- Cantt Sulehrian
- Chowni Sulehrian Location within Pakistan
- Coordinates: 32°26′35.37″N 74°33′30.89″E﻿ / ﻿32.4431583°N 74.5585806°E
- Country: Pakistan
- Province: Punjab
- Named for: Establishing Cantonment

Government
- • MNA: Chaudry Armaghan Subhani (PML-N)
- • MNA: Chaudry Armaghan Subhani s/o Chaudry Abdul Sattar

Area
- • Total: 1.59 km^{2} (0.61 sq mi)
- Elevation: 256 m (840 ft)

Population (2017)
- • Total: 3,671
- • Estimate (2024): 4,700
- • Density: 2,302/km^{2} (5,960/sq mi)
- Demonym: Chowni walay
- Time zone: UTC+5
- 51310: 51310
- Calling code: 052

= Chhowni Sulehrian =

Human settlement in Pakistan

Chowni Sulehrian is a village within Sialkot Tehsil of Sialkot District, in Punjab Province, Pakistan. The population is 3,671, according to the 2017 Population Census by the Pakistan Bureau of Statistics, comprising 1,821 males, 1,843 females, and 7 transgender individuals. The literacy rate is 70.41%, with males at 72%, females at 68.90%, and transgender individuals at 77.78%.

The educational landscape of Chowni Sulehrian is characterized by a majority having primary but below matric education, with 631 males and 506 females. Those with matriculation but below other qualifications include 270 males, 352 females, and 4 transgender individuals. 53 males, 109 females, and 2 transgender individuals have attained degrees. Additionally, one male has attained a PhD.

Religiously, the village is predominantly Muslim, with 3,621 adherents, while a small minority of 50 individuals identify as non-Muslim. The age distribution reveals that 2,808 individuals are over 10 years old, 2,050 are over 18 years old, and 278 are seniors over 60 years old. The workforce, comprising individuals over 10 years old, numbers 953, and 1,732 residents over 18 years old hold a CNIC.

Spanning an area of 394 acres, Chowni Sulehrian is equipped with a basic health Unit, a government hospital, a private hospital, and an animal hospital, all of which cater to the medical and health needs of the village and surrounding rural areas. Educational facilities include a combined government secondary school for both boys and girls, although it currently faces resource and faculty shortages. The village also houses a post office.

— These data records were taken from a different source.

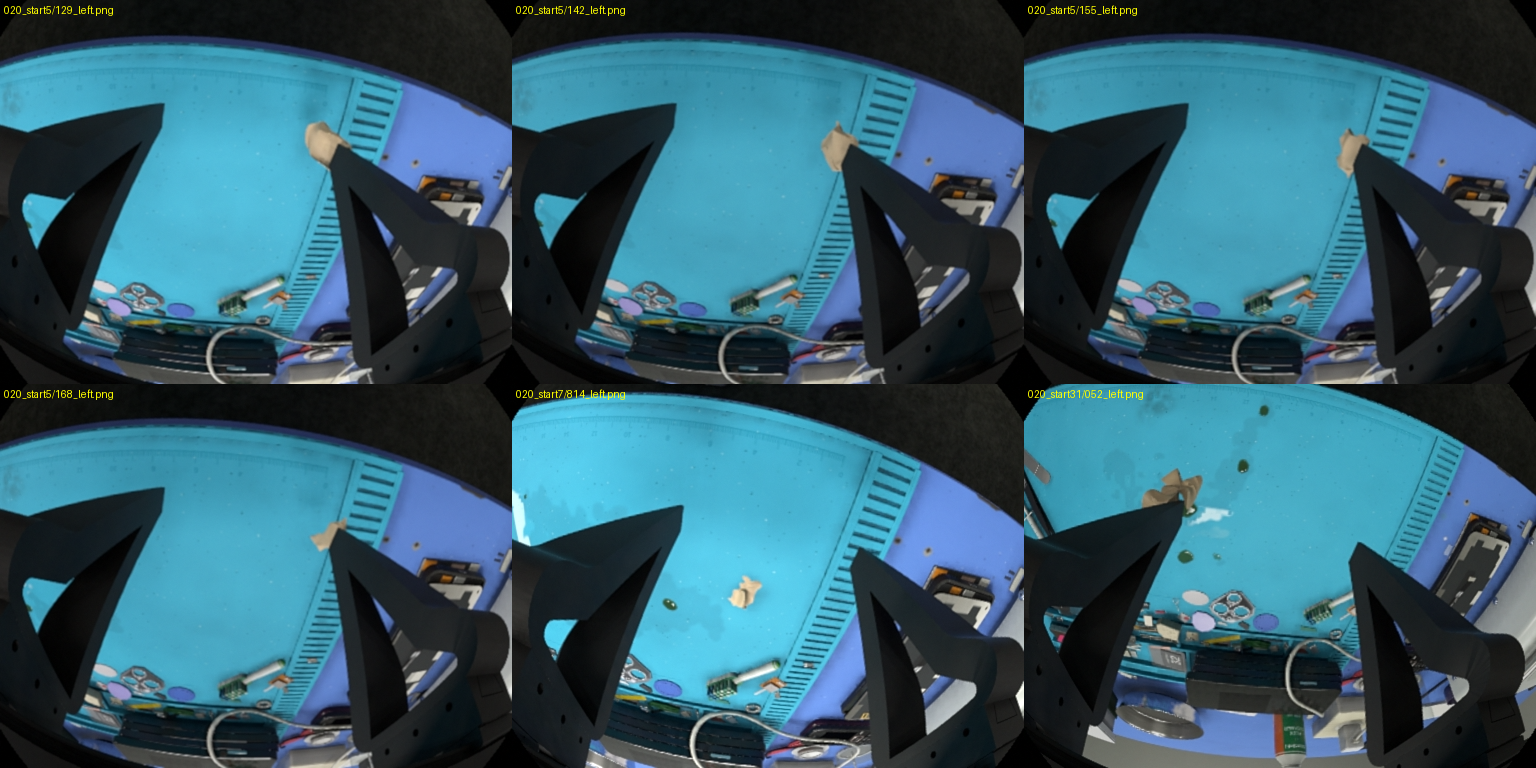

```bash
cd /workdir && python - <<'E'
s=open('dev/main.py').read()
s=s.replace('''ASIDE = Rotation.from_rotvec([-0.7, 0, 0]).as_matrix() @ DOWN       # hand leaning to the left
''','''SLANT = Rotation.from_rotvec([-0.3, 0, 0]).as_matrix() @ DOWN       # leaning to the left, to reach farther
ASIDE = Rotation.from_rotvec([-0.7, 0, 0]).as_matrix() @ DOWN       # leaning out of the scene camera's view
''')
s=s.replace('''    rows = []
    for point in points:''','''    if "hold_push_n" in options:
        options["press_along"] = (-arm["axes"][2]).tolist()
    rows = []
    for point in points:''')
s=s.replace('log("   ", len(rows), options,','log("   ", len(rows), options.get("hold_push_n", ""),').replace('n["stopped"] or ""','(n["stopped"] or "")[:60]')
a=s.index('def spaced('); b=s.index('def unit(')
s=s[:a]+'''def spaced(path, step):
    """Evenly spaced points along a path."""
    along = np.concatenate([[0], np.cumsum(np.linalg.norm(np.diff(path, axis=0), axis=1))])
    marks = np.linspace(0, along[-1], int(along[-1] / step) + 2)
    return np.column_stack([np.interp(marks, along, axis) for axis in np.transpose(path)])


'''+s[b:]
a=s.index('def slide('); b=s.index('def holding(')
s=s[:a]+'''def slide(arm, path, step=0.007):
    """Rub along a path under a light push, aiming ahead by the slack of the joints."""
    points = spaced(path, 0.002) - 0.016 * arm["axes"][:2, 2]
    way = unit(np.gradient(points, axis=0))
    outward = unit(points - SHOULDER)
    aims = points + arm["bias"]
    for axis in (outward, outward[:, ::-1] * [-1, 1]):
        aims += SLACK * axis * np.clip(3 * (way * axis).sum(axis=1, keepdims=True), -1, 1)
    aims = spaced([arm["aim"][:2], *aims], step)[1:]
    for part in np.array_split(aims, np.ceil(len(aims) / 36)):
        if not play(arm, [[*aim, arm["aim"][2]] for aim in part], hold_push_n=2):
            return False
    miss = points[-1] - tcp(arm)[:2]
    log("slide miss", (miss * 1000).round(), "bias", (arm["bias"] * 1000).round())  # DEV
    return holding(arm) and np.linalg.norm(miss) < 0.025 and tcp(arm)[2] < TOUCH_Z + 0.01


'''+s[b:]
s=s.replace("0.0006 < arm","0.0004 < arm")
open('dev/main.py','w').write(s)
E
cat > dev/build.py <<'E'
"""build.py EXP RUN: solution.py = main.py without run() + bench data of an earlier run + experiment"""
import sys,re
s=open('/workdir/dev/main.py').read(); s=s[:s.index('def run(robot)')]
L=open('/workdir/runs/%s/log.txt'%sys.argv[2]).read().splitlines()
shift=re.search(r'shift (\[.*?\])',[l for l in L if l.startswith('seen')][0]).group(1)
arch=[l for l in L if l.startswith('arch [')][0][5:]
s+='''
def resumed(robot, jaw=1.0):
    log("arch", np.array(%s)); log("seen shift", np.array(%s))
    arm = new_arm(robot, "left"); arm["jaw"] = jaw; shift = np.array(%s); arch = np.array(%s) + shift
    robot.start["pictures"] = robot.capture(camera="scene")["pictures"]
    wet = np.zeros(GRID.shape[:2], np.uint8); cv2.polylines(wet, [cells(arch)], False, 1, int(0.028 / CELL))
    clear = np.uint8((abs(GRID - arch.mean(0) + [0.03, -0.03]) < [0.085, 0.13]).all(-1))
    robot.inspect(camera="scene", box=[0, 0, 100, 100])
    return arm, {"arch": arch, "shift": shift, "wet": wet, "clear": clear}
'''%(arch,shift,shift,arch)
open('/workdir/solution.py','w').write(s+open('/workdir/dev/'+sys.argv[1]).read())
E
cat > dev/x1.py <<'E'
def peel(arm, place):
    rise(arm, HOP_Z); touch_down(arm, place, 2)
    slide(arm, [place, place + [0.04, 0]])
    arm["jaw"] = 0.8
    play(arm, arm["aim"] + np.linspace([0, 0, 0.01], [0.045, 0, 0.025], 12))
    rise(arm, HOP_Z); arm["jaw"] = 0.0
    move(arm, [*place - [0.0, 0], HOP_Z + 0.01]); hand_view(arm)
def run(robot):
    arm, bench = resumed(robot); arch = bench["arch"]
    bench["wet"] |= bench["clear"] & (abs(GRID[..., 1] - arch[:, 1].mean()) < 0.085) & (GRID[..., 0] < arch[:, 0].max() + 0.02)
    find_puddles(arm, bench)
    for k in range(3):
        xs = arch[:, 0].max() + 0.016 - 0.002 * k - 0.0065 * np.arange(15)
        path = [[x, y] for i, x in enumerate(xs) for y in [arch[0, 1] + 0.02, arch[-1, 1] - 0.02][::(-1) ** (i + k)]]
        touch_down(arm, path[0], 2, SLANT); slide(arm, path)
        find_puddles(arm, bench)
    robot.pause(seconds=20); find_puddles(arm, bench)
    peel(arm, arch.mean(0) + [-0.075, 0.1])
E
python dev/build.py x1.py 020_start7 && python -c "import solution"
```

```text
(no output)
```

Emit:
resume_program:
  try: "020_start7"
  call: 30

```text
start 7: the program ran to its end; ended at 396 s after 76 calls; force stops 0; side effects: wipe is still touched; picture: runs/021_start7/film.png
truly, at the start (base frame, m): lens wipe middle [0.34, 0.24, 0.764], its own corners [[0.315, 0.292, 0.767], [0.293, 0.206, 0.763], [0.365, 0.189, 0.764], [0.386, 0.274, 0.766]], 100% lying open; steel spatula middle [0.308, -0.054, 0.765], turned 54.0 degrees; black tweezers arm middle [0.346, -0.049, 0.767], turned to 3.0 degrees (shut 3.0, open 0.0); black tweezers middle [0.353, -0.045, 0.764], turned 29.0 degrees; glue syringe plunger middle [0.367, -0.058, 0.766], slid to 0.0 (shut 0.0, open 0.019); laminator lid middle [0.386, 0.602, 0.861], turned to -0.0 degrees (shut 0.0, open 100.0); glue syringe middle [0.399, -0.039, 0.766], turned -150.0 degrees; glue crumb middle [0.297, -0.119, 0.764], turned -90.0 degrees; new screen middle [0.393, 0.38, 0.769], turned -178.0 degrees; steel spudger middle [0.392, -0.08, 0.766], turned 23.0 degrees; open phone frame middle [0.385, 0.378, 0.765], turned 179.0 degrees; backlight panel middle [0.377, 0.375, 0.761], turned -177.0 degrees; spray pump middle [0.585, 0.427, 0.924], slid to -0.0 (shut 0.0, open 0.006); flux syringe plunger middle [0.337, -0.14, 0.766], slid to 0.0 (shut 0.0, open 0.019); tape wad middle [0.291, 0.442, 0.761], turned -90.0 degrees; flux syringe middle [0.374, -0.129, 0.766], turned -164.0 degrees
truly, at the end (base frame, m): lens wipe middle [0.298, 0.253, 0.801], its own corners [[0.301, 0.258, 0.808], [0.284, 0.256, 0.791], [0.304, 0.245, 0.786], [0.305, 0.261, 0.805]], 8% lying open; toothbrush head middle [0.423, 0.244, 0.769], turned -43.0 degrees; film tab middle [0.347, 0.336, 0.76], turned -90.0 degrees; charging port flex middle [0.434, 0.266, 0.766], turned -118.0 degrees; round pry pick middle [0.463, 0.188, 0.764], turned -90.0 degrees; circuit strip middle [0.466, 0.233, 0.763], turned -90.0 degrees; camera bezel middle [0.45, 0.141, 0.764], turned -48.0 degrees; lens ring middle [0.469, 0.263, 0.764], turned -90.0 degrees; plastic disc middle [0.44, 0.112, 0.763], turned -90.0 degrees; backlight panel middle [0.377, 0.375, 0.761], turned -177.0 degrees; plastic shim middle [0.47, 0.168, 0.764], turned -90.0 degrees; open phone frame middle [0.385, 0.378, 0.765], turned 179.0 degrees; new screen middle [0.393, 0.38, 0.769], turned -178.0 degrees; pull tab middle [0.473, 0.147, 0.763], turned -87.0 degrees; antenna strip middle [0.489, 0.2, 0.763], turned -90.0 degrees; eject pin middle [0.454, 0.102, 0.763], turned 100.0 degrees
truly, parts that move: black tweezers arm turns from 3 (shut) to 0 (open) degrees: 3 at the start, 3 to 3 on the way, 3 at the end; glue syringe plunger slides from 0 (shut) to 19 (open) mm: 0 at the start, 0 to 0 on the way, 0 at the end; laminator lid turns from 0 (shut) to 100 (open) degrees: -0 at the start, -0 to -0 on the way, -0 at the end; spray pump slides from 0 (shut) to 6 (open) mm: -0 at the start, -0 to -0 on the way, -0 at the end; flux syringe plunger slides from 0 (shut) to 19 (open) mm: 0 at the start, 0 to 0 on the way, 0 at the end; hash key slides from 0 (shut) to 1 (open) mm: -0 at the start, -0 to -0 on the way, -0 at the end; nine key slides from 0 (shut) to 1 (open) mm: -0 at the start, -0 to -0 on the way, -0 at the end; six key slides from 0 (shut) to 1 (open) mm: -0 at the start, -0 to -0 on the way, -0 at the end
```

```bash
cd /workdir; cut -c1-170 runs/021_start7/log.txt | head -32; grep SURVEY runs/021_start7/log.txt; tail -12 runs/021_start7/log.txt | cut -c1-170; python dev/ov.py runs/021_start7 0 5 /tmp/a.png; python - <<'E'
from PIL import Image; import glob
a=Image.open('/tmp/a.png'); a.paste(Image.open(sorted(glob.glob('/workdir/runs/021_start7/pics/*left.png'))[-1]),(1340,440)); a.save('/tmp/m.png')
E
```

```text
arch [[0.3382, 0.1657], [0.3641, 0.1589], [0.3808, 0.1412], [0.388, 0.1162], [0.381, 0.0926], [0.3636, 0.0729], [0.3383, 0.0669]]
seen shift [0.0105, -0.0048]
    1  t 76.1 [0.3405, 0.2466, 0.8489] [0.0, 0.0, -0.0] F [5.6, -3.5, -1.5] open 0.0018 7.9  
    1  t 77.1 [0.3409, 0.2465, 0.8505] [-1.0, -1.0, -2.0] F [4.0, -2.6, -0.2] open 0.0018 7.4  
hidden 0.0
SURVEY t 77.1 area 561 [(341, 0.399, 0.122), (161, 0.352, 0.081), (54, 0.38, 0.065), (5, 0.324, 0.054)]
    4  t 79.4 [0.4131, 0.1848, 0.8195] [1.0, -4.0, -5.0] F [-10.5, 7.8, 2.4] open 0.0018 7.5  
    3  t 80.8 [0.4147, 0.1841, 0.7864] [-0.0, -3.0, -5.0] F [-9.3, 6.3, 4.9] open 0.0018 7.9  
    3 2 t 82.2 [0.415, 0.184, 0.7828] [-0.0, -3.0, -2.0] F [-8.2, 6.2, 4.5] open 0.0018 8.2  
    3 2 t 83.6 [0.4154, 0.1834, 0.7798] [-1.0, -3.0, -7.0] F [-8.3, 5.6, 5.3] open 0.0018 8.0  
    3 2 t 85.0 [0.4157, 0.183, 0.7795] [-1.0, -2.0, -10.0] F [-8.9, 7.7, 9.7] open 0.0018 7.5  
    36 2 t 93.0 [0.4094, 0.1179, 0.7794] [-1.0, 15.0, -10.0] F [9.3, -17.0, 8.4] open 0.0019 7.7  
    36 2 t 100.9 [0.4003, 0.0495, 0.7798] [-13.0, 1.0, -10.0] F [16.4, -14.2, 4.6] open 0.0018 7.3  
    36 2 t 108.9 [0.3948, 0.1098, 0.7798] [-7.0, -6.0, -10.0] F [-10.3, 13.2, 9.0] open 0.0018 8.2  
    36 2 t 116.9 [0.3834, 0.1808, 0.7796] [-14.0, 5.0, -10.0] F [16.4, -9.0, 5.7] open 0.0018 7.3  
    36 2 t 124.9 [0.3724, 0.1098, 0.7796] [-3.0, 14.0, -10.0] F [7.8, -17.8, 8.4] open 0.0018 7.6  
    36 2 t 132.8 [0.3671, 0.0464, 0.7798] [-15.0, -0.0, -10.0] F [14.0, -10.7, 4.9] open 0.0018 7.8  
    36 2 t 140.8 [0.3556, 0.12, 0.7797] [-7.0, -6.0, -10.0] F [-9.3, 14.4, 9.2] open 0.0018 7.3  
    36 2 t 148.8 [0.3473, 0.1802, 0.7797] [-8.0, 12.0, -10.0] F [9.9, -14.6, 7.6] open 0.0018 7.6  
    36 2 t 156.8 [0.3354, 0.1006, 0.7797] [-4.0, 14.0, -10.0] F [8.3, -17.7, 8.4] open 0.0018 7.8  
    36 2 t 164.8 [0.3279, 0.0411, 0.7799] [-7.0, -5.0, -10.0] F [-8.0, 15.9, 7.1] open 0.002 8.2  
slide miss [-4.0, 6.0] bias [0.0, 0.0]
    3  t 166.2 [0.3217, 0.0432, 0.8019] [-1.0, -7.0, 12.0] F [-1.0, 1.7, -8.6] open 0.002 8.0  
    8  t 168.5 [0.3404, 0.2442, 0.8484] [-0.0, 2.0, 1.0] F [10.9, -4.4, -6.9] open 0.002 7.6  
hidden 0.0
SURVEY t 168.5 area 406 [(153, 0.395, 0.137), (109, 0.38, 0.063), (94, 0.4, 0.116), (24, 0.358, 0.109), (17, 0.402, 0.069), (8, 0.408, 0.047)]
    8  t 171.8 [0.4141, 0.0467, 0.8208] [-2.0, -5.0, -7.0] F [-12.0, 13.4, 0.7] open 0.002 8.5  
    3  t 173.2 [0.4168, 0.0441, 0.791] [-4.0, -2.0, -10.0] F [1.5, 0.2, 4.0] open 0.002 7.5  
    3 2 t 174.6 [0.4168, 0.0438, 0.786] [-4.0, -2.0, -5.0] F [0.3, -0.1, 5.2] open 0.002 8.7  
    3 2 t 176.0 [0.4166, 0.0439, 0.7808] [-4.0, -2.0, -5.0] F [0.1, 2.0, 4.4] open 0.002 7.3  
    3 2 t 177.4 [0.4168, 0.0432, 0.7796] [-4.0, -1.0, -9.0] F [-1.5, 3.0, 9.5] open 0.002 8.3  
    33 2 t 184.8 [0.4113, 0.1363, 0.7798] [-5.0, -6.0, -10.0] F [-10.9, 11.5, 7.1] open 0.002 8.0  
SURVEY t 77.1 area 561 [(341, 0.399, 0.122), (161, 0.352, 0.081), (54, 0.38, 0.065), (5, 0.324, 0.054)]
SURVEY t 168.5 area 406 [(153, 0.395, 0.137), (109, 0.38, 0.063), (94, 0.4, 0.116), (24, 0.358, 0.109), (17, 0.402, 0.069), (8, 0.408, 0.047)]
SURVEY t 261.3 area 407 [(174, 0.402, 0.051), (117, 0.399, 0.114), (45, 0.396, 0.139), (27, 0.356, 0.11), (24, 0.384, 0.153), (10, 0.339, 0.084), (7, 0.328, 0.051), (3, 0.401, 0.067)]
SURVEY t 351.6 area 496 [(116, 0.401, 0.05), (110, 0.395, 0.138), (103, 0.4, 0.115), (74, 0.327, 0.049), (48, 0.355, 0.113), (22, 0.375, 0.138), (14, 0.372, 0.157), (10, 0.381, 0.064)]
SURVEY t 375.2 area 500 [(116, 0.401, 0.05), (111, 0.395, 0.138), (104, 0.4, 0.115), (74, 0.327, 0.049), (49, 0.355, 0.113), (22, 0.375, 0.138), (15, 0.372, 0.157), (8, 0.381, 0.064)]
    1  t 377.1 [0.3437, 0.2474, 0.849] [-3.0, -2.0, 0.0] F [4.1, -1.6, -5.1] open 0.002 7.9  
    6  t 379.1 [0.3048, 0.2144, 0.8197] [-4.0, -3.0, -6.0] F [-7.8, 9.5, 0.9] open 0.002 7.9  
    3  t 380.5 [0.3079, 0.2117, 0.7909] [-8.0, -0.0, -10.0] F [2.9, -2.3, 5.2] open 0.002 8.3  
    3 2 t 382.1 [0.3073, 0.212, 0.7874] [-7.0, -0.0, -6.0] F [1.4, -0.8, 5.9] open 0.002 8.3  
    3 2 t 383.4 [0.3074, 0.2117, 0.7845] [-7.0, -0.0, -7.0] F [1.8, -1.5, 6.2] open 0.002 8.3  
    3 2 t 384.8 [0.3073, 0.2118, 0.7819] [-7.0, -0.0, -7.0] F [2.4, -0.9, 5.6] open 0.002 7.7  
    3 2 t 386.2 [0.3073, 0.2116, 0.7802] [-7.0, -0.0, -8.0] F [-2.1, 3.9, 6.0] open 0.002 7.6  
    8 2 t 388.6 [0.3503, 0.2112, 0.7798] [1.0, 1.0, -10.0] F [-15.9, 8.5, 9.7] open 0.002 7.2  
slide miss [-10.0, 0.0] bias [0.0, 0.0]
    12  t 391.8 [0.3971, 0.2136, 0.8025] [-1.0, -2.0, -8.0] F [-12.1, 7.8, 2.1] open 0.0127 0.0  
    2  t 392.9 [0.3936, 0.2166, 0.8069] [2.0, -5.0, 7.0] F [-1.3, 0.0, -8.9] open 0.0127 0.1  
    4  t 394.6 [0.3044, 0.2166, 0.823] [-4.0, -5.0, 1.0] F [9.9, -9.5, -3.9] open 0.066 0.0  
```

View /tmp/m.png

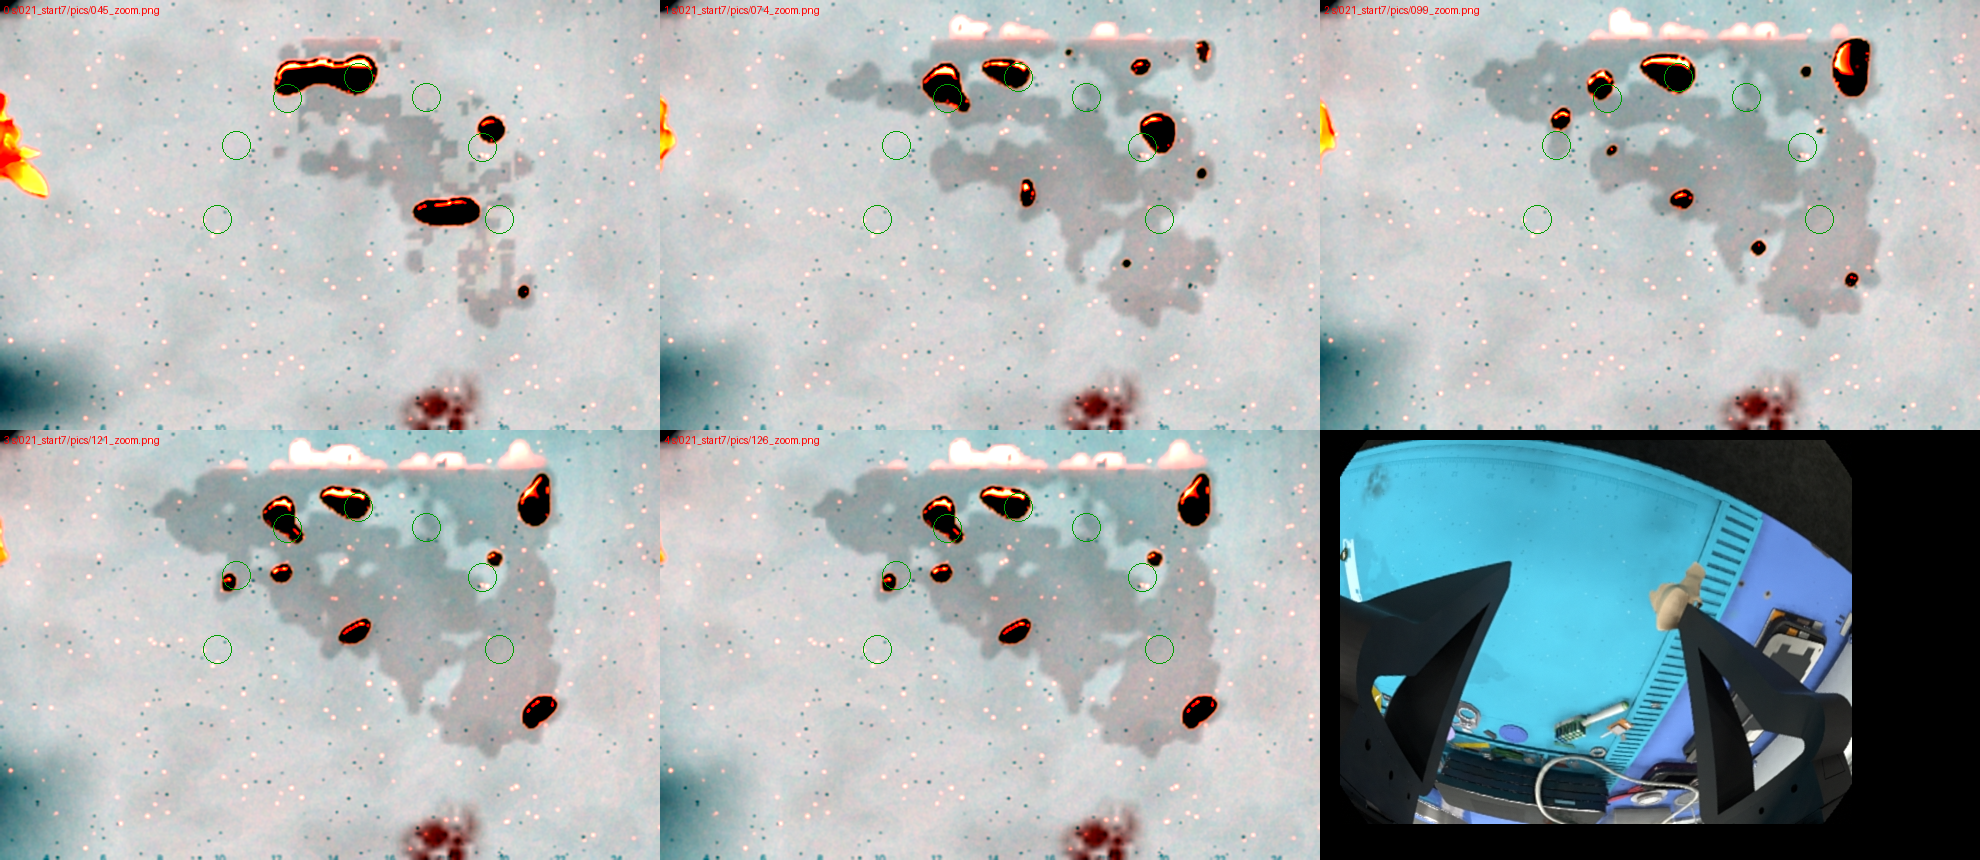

Politically, Chowni Sulehrian played a role in the 2024 general elections, where an independent candidate supported by PTI won from this village with 73 votes, while the overall constituency was won by PMLN. Geographically, the village is strategically located on Sialkot Pasrur Road, opposite the Gold Panel Group Company, with the postal code 51310. The village has recently seen industrial growth, with several industries being established in the area, accompanied by the development of a link road to the village.